Le 29 février, l'Union départementale des syndicats CGT-FO du Val-d'Oise a obtenu d'un juge des référés de Pontoise (Val-d'Oise) l'interdiction d'ouverture dominicale des magasins Castorama, Boulanger, Darty et Planète Saturn installés notamment à Groslay, Eragny, Herblay et Osny.
Cette interdiction était assortie d'une astreinte provisoire de 40.000 euros par infraction constatée par magasin, a pu lire l'AFP dans la décision dont elle a eue copie.
"Nous avons fait appel car nous estimons pouvoir bénéficier des dérogations légales d'ouvertures dominicales prévues par la loi du 3 janvier 2008", a expliqué à l'AFP Me Julien Duffour, défenseur de Darty.
L'amendement dit "Confokea" (contraction de Conforama et d'Ikea, NDLR) à la loi Châtel sur la consommation autorise en effet depuis janvier aux "établissements de commerce de détail d'ameublement" d'ouvrir le dimanche.
"Nous sommes directement concernés par cette loi car nous vendons aussi des meubles", a-t-il ajouté.

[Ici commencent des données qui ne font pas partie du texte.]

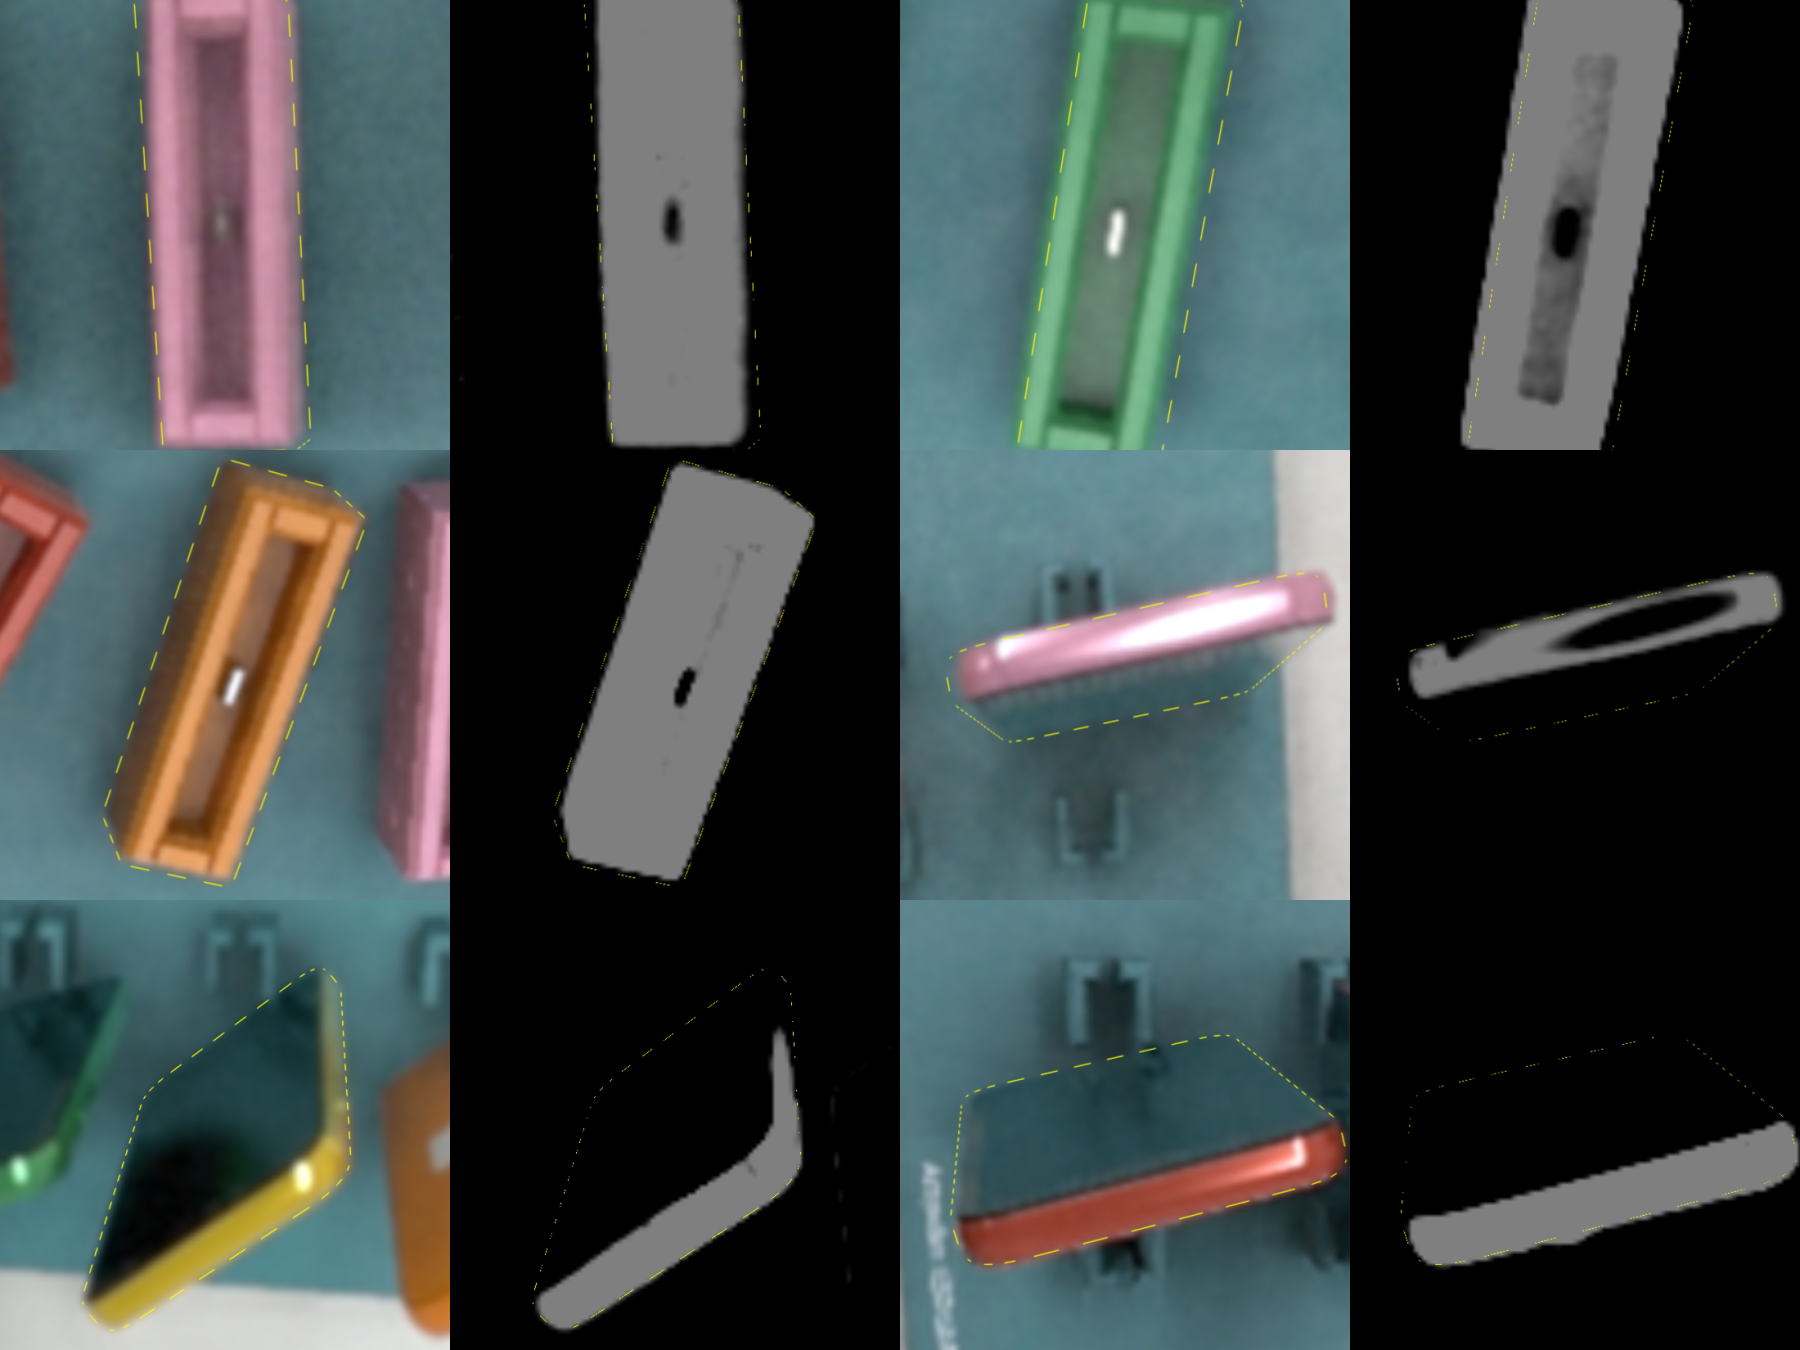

"Ces ouvertures ne constituent en aucun cas un trouble manifestement illicite à l'ordre public", a ajouté Me Pascal Gastebois, défenseur de Boulanger. "Nos salariés étaient volontaires, payés le double et bénéficiaient naturellement de jour de récupération".
"Ces enseignes ouvrent en toute illégalité depuis une vingtaine d'années", a expliqué à l'AFP Me Vincent Lecourt, défenseur de la CGT-FO. Il estime que "l'ouverture dominicale élimine les petits concurrents et détruit des centaines de milliers d'emplois".
"Deux avis du Conseil économique et social rendu en 2007 et 2008 détaillent les effets néfastes de l'ouverture dominicale que seules les grandes enseignes peuvent se permettre car cela représente une augmentation de 20% des charges", a-t-il ajouté.
Dans un nouveau projet de loi qui doit être examiné le 10 juin à l'assemblée, le député UMP Richard Mallié propose d'élargir cette dérogation à neuf départements (Ile-de-France et Bouches-du-Rhône) par l'instauration de "la notion de zone d'attractivité commerciale exceptionnelle".
Cette zone serait établie à titre expérimental pour cinq ans, par le préfet et sur proposition des conseils municipaux et des organisations professionnelles et syndicales.